Habe ich das richtig verstanden, dass ein Verhalten aus dem Schutzbereich fällt wenn es nicht "verpflichtend" ist? Ist das nicht ziemlich problematisch denn so würde ja der Staat die Deutung darüber treffen was verpflichtend ist Un was nicht. Diese Deutungshoheit möchte man ja gerade verhindert

Nora Mommsen

Nora Mommsen

13.8.2022, 10:27:19

Hallo Edward Hooper, in der Tat kommt es darauf an, dass die religiöse Praxis in der Weise verpflichtend ist, dass der Bürger nicht ohne innere Not davon abweichen kann.

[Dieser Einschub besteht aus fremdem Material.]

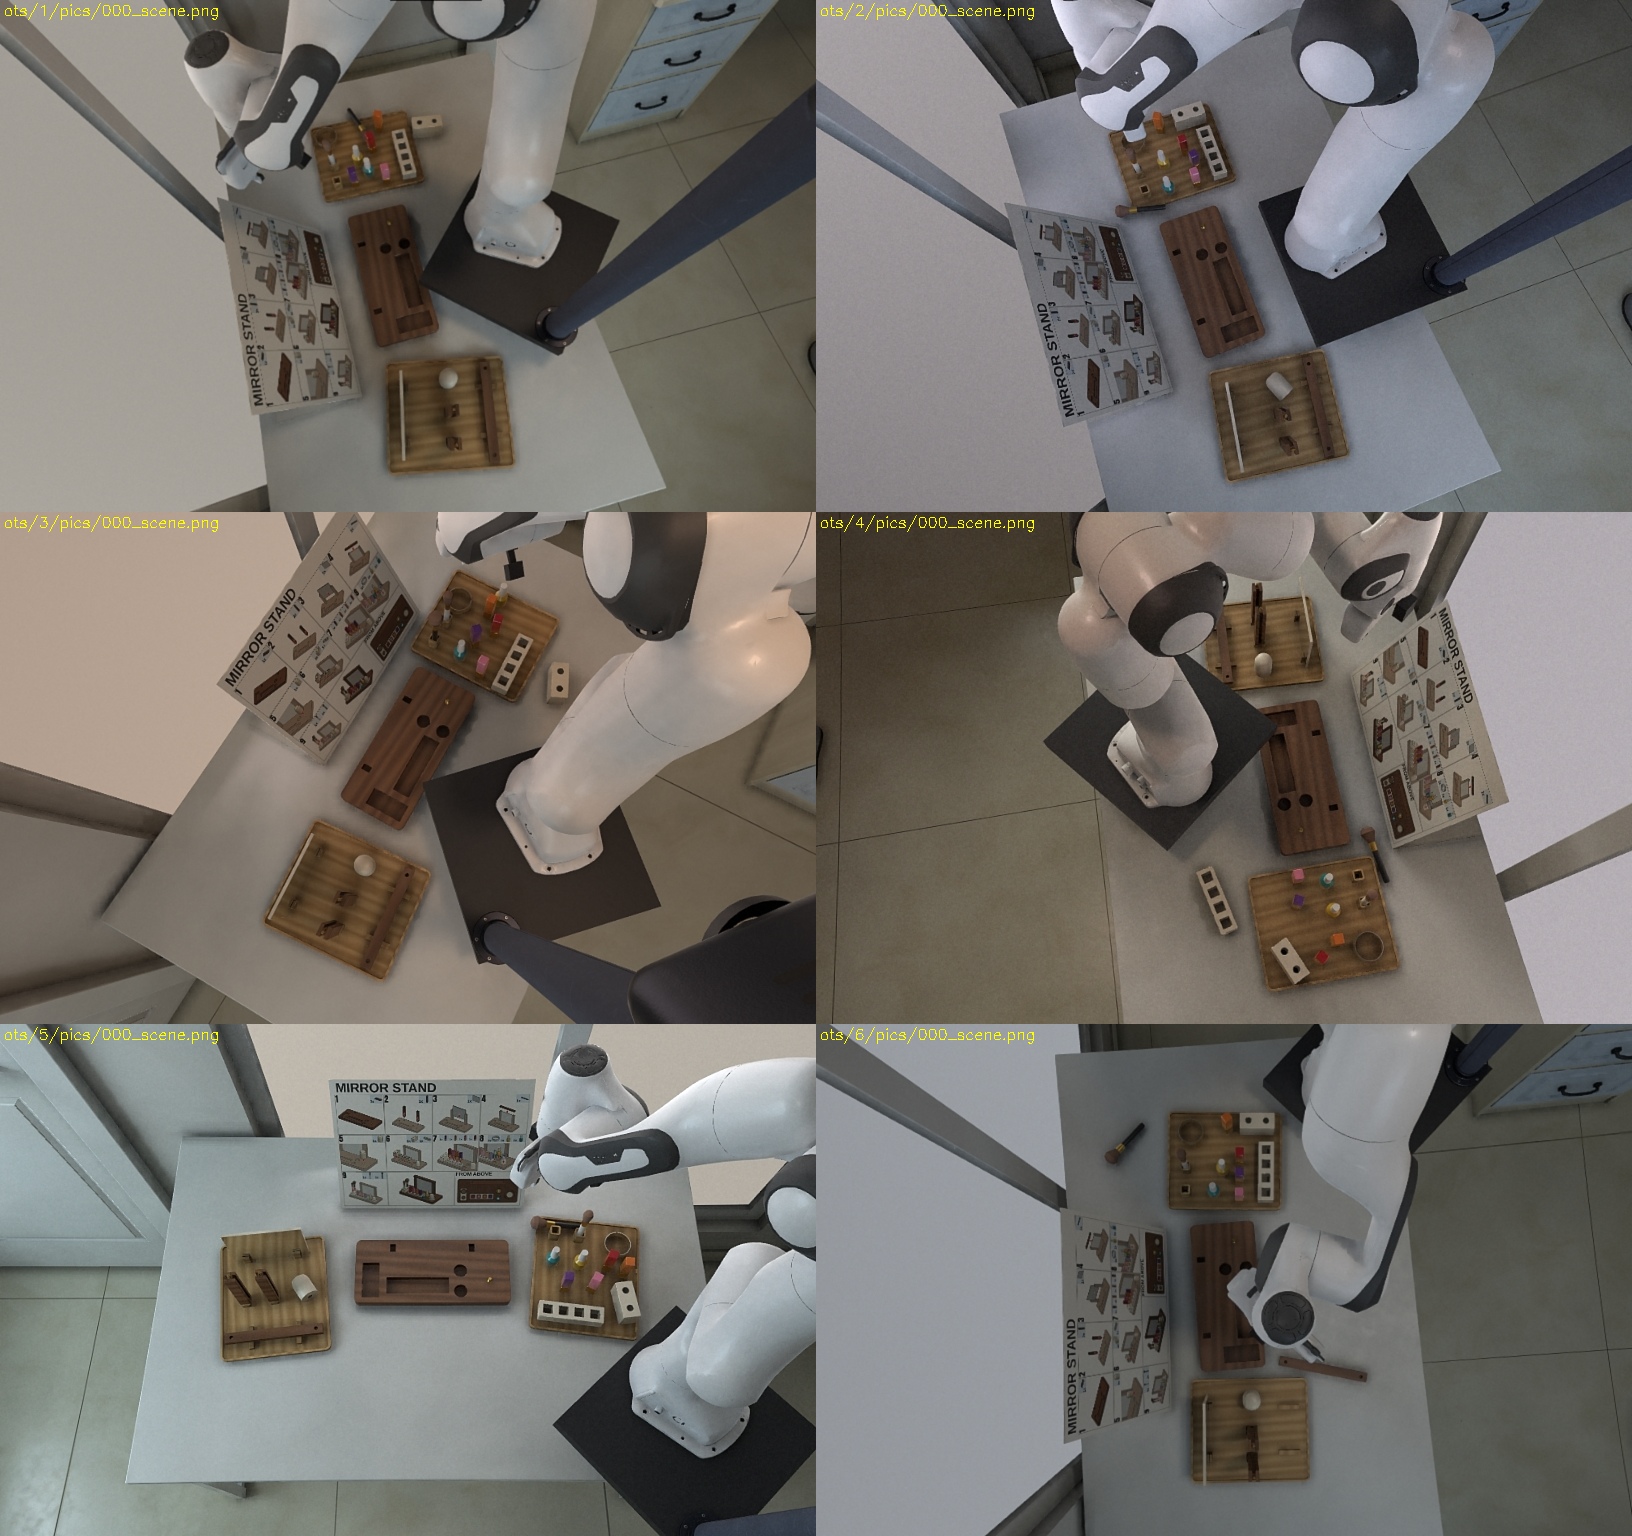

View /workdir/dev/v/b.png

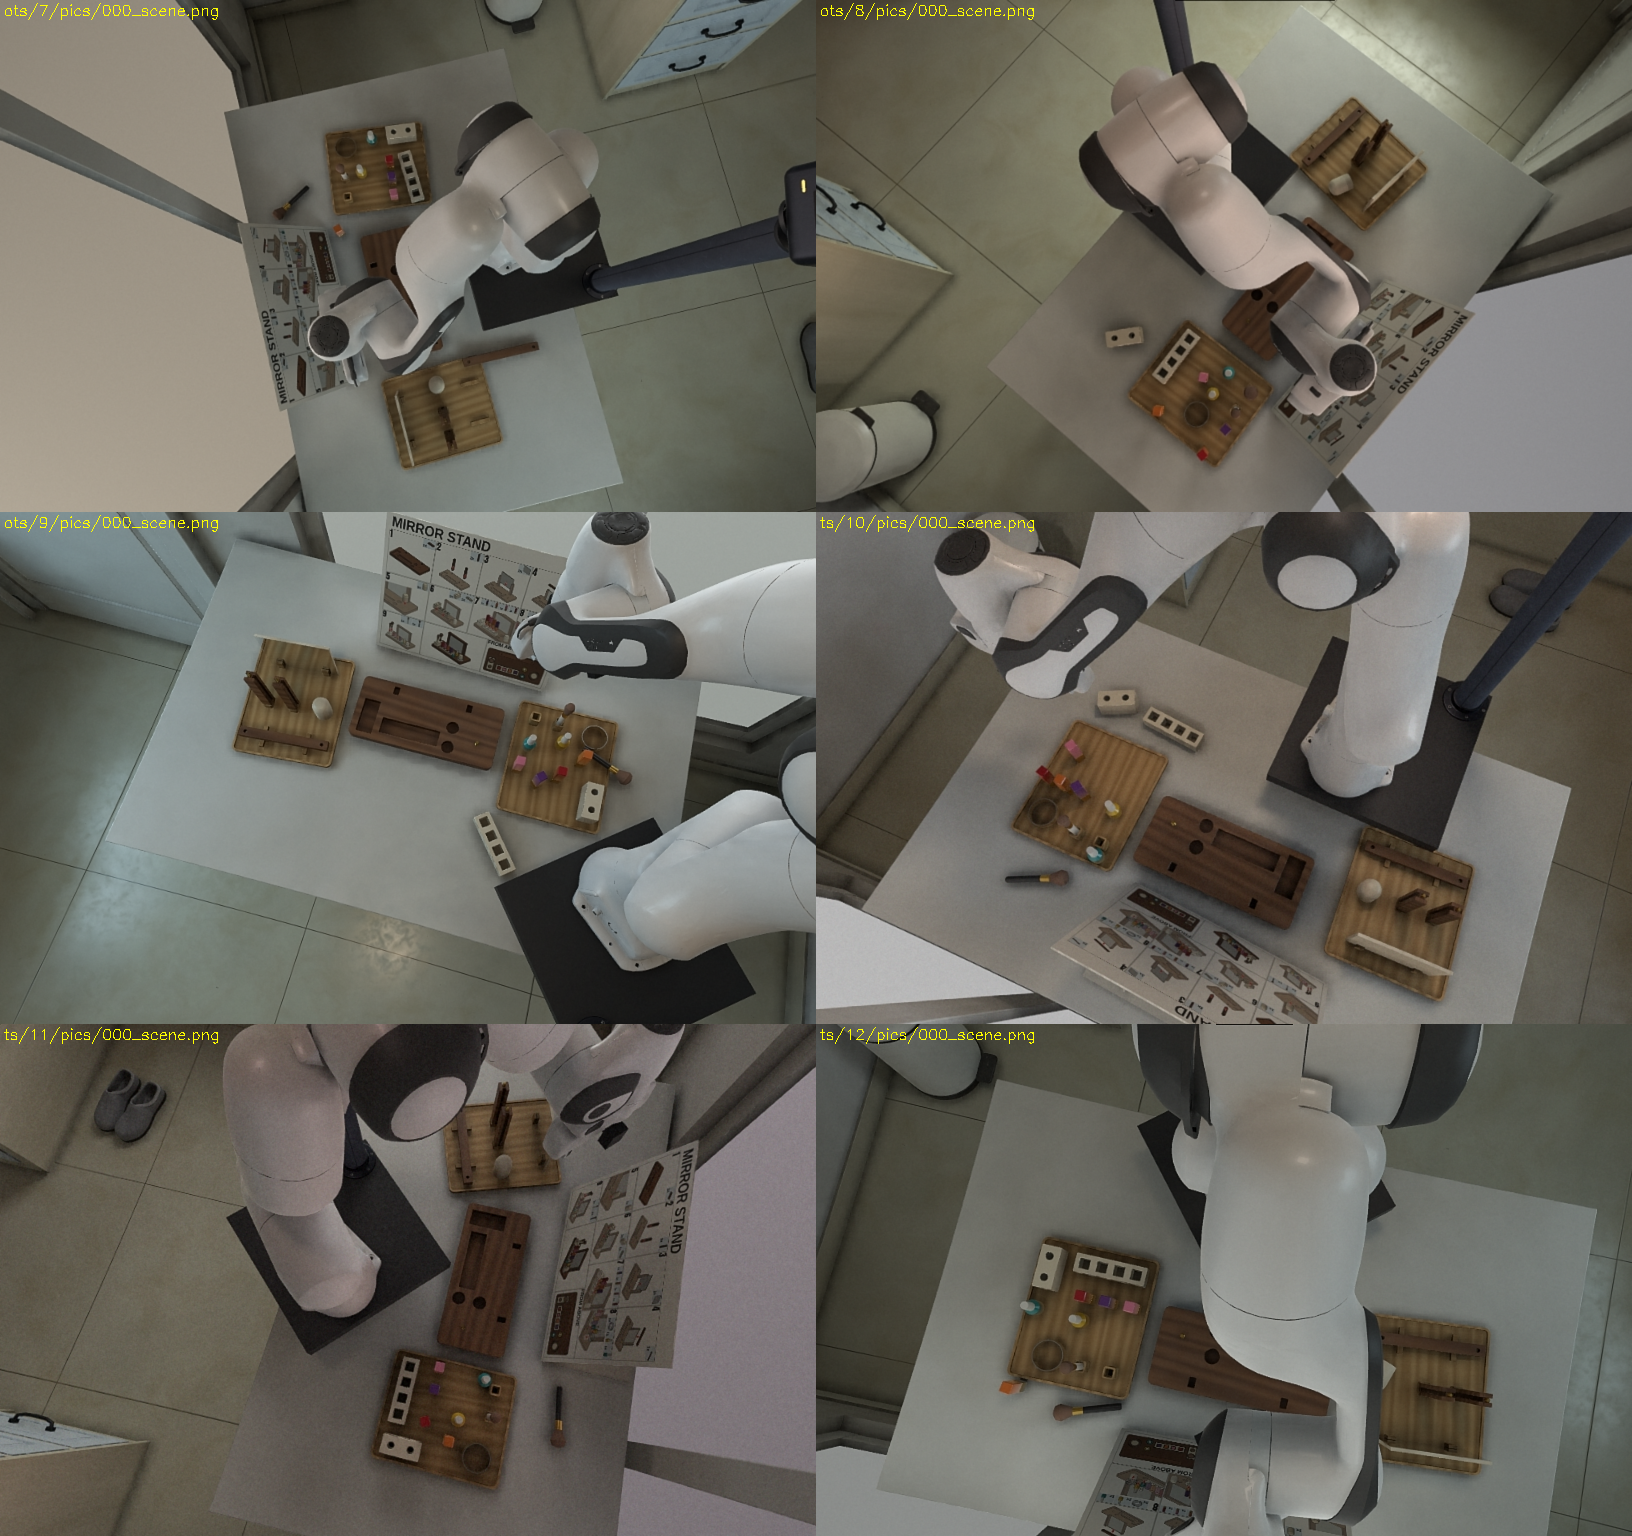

Allerdings ist der Maßstab dafür das Selbstverständnis der Religion(sgemeinschaft). Es obliegt also nicht dem Staat über den verpflichtenden Charakter zu urteilen. Vorliegend erlaubt P die Mehrehe schreibt sie aber nicht vor. Nach dem Selbstverständnis der Religionsgemeinschaft liegt somit keine verpflichtende Handlung vor. Viele Grüße, Nora - für das Jurafuchs-Team

VALA

Vanilla Latte

12.4.2024, 03:12:02

Was ist der Unterschied zu dem vorherigen Fall, indem gesagt wird, dass mehrmals Beten pro Tat eben keine Pflicht ist?

Kathi

Kathi

25.6.2024, 13:47:45

Ich denke, weil mehrmaliges Beten pro Tag nicht verboten oder mit Strafe behängt ist.

ROBE

Robert

8.8.2024, 09:59:18

Man stelle sich vor, eine neue Religion würde z.B. die Mehrehe vorschreiben, also religiös verpflichtend machen. Es wäre spannend zu sehen, wie das BVerfG diesen Konflikt zwischen staatlichen und religiösen Normen regeln würde.